Сергей Александрович, злой и раздражительный, кружился по плацу, когда приехал Чигиринский, знавший, что, вероятно, опять нет никого на солдатской езде. Несмотря на то что он вместе с Проворовым прокутил всю ночь в «Желтеньком», он был свеж и бодр, так как в этом отношении у него были удивительные выносливость и выдержка.
– А ты уже здесь! – удивился он, увидев Проворова.
– Да ведь надо же! – отозвался тот. – Из этих дармоедов опять никого нет. Сегодня очередь Платошки Зубова, и мне уже в шестой раз приходится выходить за него на плац. Ну уж я его серьезно допеку!
Чигиринский покачал головою и протяжно свистнул.
– Ну, брат, теперь Платошки Зубова и не достанешь!.. Он стал уже Платоном Александровичем.
– Кем бы он ни стал, все равно заставлять товарищей бегать по плацу вместо себя – свинство!

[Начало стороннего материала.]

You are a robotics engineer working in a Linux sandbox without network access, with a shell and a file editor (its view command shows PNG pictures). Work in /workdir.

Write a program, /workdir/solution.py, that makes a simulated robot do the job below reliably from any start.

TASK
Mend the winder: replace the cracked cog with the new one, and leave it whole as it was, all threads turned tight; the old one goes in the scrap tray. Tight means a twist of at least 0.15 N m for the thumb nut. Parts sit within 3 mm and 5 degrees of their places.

– Да ты пойми, что я говорю: Платона Зубова нет в Петербурге. Он, брат, в Царском Селе.
Чигиринский произнес это с таким ударением, что Проворов воскликнул, разведя руками:
– Да не может быть!
– Вот те и «не может быть»!
– Да как же это случилось?
– Очень просто. Он пошел в последнее дежурство нашего полка в Царском во дворец, и тут все решилось.
– Говорили, что участь Дмитриева-Мамонова была уже бесповоротна.
– И на его место попал Платон Зубов.